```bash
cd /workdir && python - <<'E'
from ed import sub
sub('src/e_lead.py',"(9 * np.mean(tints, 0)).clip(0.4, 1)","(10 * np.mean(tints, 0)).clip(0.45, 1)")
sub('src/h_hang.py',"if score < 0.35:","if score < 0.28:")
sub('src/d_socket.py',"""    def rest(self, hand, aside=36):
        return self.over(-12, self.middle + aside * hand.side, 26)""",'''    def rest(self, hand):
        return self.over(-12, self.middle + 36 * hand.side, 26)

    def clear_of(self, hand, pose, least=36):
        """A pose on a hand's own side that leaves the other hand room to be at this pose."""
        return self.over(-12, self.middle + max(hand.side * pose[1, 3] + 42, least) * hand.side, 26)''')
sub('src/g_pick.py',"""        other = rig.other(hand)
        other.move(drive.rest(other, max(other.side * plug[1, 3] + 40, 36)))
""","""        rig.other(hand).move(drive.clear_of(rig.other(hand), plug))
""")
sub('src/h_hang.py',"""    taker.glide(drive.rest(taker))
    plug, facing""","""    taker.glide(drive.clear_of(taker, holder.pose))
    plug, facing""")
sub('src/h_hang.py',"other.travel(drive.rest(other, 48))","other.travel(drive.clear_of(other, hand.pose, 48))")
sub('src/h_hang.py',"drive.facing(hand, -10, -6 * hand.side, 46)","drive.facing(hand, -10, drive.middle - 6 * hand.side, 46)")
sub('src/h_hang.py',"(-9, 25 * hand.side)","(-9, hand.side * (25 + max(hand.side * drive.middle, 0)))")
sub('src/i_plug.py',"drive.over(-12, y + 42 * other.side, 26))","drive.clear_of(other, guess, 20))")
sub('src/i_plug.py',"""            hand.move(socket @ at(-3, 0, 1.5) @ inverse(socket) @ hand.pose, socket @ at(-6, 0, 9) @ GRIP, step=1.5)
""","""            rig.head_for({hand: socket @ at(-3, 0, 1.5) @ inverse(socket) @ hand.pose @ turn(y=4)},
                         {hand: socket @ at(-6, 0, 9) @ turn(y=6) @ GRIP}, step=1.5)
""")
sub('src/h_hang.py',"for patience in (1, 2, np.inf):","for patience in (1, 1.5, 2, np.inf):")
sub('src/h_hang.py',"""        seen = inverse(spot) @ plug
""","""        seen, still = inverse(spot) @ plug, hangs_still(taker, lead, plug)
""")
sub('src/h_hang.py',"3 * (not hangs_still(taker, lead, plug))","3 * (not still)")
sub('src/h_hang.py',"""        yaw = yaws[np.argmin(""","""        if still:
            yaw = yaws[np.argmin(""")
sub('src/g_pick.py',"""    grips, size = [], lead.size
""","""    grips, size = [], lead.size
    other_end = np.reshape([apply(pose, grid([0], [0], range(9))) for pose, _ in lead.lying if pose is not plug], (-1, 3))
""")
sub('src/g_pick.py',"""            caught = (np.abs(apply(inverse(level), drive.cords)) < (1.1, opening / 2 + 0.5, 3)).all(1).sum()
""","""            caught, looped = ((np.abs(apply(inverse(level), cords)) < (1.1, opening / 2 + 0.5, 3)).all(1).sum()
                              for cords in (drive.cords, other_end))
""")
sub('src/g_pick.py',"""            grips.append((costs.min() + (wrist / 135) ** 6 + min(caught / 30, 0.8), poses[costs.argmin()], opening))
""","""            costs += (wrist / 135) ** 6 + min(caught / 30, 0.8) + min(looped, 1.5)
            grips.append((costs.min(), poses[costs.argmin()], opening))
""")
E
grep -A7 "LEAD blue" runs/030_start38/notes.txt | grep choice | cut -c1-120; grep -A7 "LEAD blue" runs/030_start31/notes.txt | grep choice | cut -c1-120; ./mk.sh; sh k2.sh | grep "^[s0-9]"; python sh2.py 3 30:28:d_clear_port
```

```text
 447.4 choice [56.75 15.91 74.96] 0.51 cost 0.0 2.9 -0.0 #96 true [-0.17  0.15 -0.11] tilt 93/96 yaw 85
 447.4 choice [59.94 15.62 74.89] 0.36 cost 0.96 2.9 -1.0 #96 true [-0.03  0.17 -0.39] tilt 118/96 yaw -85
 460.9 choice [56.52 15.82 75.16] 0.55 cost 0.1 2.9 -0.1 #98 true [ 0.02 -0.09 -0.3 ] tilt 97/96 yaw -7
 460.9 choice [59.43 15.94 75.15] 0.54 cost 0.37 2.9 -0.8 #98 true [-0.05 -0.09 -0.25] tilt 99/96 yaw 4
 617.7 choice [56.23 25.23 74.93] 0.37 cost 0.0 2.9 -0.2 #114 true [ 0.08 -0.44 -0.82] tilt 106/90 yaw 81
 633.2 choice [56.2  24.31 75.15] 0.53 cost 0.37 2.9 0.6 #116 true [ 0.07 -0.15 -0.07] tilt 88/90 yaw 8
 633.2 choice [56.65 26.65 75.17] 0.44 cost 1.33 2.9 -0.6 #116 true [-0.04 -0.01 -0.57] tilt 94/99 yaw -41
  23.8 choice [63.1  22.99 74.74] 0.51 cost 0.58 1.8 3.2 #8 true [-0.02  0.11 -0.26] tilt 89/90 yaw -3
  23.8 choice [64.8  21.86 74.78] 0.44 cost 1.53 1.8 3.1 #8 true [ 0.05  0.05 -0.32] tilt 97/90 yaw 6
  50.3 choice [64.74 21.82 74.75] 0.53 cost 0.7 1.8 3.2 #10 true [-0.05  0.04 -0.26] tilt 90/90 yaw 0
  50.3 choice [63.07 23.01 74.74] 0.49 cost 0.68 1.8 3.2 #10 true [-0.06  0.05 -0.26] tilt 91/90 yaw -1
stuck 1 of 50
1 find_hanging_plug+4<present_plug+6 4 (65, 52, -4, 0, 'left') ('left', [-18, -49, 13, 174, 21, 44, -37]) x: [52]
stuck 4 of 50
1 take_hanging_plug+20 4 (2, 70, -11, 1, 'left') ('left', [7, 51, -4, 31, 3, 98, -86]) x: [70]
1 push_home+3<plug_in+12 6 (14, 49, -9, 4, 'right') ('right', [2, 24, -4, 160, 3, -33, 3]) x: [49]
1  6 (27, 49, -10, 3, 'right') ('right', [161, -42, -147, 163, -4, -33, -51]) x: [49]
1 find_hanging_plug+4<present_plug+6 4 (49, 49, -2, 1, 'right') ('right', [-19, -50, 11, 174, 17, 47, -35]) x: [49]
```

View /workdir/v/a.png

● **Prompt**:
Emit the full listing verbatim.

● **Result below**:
```bash
cd /workdir && python - <<'E'
from ed import sub
sub('src/e_lead.py',"(9 * np.mean(tints, 0)).clip(0.4, 1)","(10 * np.mean(tints, 0)).clip(0.45, 1)")
sub('src/h_hang.py',"if score < 0.35:","if score < 0.28:")
sub('src/d_socket.py',"""    def rest(self, hand, aside=36):
        return self.over(-12, self.middle + aside * hand.side, 26)""",'''    def rest(self, hand):
        return self.over(-12, self.middle + 36 * hand.side, 26)

    def clear_of(self, hand, pose, least=36):
        """A pose on a hand's own side that leaves the other hand room to be at this pose."""
        return self.over(-12, self.middle + max(hand.side * pose[1, 3] + 42, least) * hand.side, 26)''')
sub('src/g_pick.py',"""        other = rig.other(hand)
        other.move(drive.rest(other, max(other.side * plug[1, 3] + 40, 36)))
""","""        rig.other(hand).move(drive.clear_of(rig.other(hand), plug))
""")
sub('src/h_hang.py',"""    taker.glide(drive.rest(taker))
    plug, facing""","""    taker.glide(drive.clear_of(taker, holder.pose))
    plug, facing""")
sub('src/h_hang.py',"other.travel(drive.rest(other, 48))","other.travel(drive.clear_of(other, hand.pose, 48))")
sub('src/h_hang.py',"drive.facing(hand, -10, -6 * hand.side, 46)","drive.facing(hand, -10, drive.middle - 6 * hand.side, 46)")
sub('src/h_hang.py',"(-9, 25 * hand.side)","(-9, hand.side * (25 + max(hand.side * drive.middle, 0)))")
sub('src/i_plug.py',"drive.over(-12, y + 42 * other.side, 26))","drive.clear_of(other, guess, 20))")
sub('src/i_plug.py',"""            hand.move(socket @ at(-3, 0, 1.5) @ inverse(socket) @ hand.pose, socket @ at(-6, 0, 9) @ GRIP, step=1.5)
""","""            rig.head_for({hand: socket @ at(-3, 0, 1.5) @ inverse(socket) @ hand.pose @ turn(y=4)},
                         {hand: socket @ at(-6, 0, 9) @ turn(y=6) @ GRIP}, step=1.5)
""")
sub('src/h_hang.py',"for patience in (1, 2, np.inf):","for patience in (1, 1.5, 2, np.inf):")
sub('src/h_hang.py',"""        seen = inverse(spot) @ plug
""","""        seen, still = inverse(spot) @ plug, hangs_still(taker, lead, plug)
""")
sub('src/h_hang.py',"3 * (not hangs_still(taker, lead, plug))","3 * (not still)")
sub('src/h_hang.py',"""        yaw = yaws[np.argmin(""","""        if still:
            yaw = yaws[np.argmin(""")
sub('src/g_pick.py',"""    grips, size = [], lead.size
""","""    grips, size = [], lead.size
    other_end = np.reshape([apply(pose, grid([0], [0], range(9))) for pose, _ in lead.lying if pose is not plug], (-1, 3))
""")
sub('src/g_pick.py',"""            caught = (np.abs(apply(inverse(level), drive.cords)) < (1.1, opening / 2 + 0.5, 3)).all(1).sum()
""","""            caught, looped = ((np.abs(apply(inverse(level), cords)) < (1.1, opening / 2 + 0.5, 3)).all(1).sum()
                              for cords in (drive.cords, other_end))
""")
sub('src/g_pick.py',"""            grips.append((costs.min() + (wrist / 135) ** 6 + min(caught / 30, 0.8), poses[costs.argmin()], opening))
""","""            costs += (wrist / 135) ** 6 + min(caught / 30, 0.8) + min(looped, 1.5)
            grips.append((costs.min(), poses[costs.argmin()], opening))
""")
E
grep -A7 "LEAD blue" runs/030_start38/notes.txt | grep choice | cut -c1-120; grep -A7 "LEAD blue" runs/030_start31/notes.txt | grep choice | cut -c1-120; ./mk.sh; sh k2.sh | grep "^[s0-9]"; python sh2.py 3 30:28:d_clear_port
```

```text
 447.4 choice [56.75 15.91 74.96] 0.51 cost 0.0 2.9 -0.0 #96 true [-0.17  0.15 -0.11] tilt 93/96 yaw 85
 447.4 choice [59.94 15.62 74.89] 0.36 cost 0.96 2.9 -1.0 #96 true [-0.03  0.17 -0.39] tilt 118/96 yaw -85
 460.9 choice [56.52 15.82 75.16] 0.55 cost 0.1 2.9 -0.1 #98 true [ 0.02 -0.09 -0.3 ] tilt 97/96 yaw -7
 460.9 choice [59.43 15.94 75.15] 0.54 cost 0.37 2.9 -0.8 #98 true [-0.05 -0.09 -0.25] tilt 99/96 yaw 4
 617.7 choice [56.23 25.23 74.93] 0.37 cost 0.0 2.9 -0.2 #114 true [ 0.08 -0.44 -0.82] tilt 106/90 yaw 81
 633.2 choice [56.2  24.31 75.15] 0.53 cost 0.37 2.9 0.6 #116 true [ 0.07 -0.15 -0.07] tilt 88/90 yaw 8
 633.2 choice [56.65 26.65 75.17] 0.44 cost 1.33 2.9 -0.6 #116 true [-0.04 -0.01 -0.57] tilt 94/99 yaw -41
  23.8 choice [63.1  22.99 74.74] 0.51 cost 0.58 1.8 3.2 #8 true [-0.02  0.11 -0.26] tilt 89/90 yaw -3
  23.8 choice [64.8  21.86 74.78] 0.44 cost 1.53 1.8 3.1 #8 true [ 0.05  0.05 -0.32] tilt 97/90 yaw 6
  50.3 choice [64.74 21.82 74.75] 0.53 cost 0.7 1.8 3.2 #10 true [-0.05  0.04 -0.26] tilt 90/90 yaw 0
  50.3 choice [63.07 23.01 74.74] 0.49 cost 0.68 1.8 3.2 #10 true [-0.06  0.05 -0.26] tilt 91/90 yaw -1
stuck 1 of 50
1 find_hanging_plug+4<present_plug+6 4 (65, 52, -4, 0, 'left') ('left', [-18, -49, 13, 174, 21, 44, -37]) x: [52]
stuck 4 of 50
1 take_hanging_plug+20 4 (2, 70, -11, 1, 'left') ('left', [7, 51, -4, 31, 3, 98, -86]) x: [70]
1 push_home+3<plug_in+12 6 (14, 49, -9, 4, 'right') ('right', [2, 24, -4, 160, 3, -33, 3]) x: [49]
1  6 (27, 49, -10, 3, 'right') ('right', [161, -42, -147, 163, -4, -33, -51]) x: [49]
1 find_hanging_plug+4<present_plug+6 4 (49, 49, -2, 1, 'right') ('right', [-19, -50, 11, 174, 17, 47, -35]) x: [49]
```

View /workdir/v/a.png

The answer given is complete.